Wednesday, March 16, 2011

Japanese Nuclear Reactors, Potassium Iodide and Radiation Safety

As a lifelong student of all things radioactive, a Disaster Emergency Services Worker, someone who has been trained in dealing with radiological emergencies (IS-00301, IS-00003) the paranoia and panic caused by the releases of radioactive materials from the Fukushima Nuclear Plant after last Friday's earthquake, is frankly more alarming than the release of radioactive material.

Spawned by media attention, the response by the American public to stockpile Potassium Iodide tablets thinking this will be a panacea against radioactive contamination will be a comedy of failures. Due largely to the ignorance spread by the media in response to this disaster.

While I won't say radiation is not dangerous, excessive doses of iodine rich compounds can also be dangerous to health. The biggest issue arises from a false belief that Potassium Iodide will protect the whole body against radiation. What KI (chemical symbol for potassium (K) iodide (I for iodine)) does is saturate the thyroid gland with stable isotopes of Iodine, preventing the uptake of Iodine-131, a short lived radioisotope with a half life of about 8 days.

Iodine-131 is dangerous because it undergoes Beta Decay giving off an electron, when it does this inside the tissue (of the Thyroid) it may cause mutation, cancer, or cell death.
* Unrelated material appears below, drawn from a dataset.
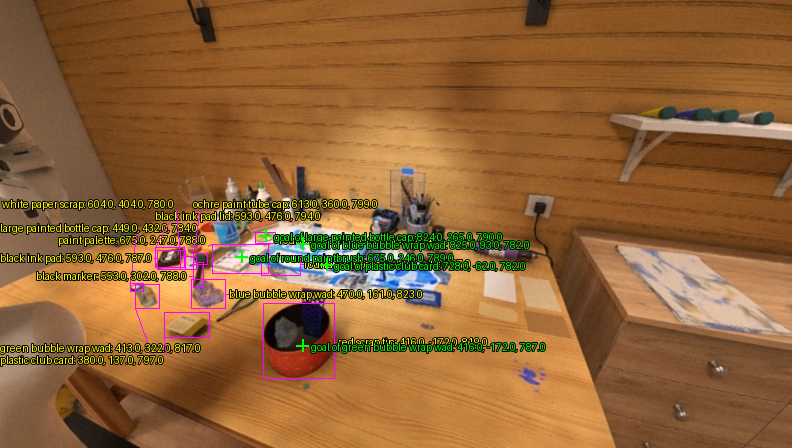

Since the thyroid is so essential to managing the body's systems, damage to this gland may be catastrophic to the body.

However, since the devil is usually in the details. Here's the rub with KI, Japan, it will be a several day journey for any radioactive contaminants released at Fukushima to reach even the west coast. That delay will give many of them a chance to partially decay, greatly reducing the quantity of radioactive materials which reach the west coast. Also, most of these materials are heavy, meaning they will drop out of the air column sooner than other materials, and they are all readily absorbed in sea water, where they will be greatly diluted.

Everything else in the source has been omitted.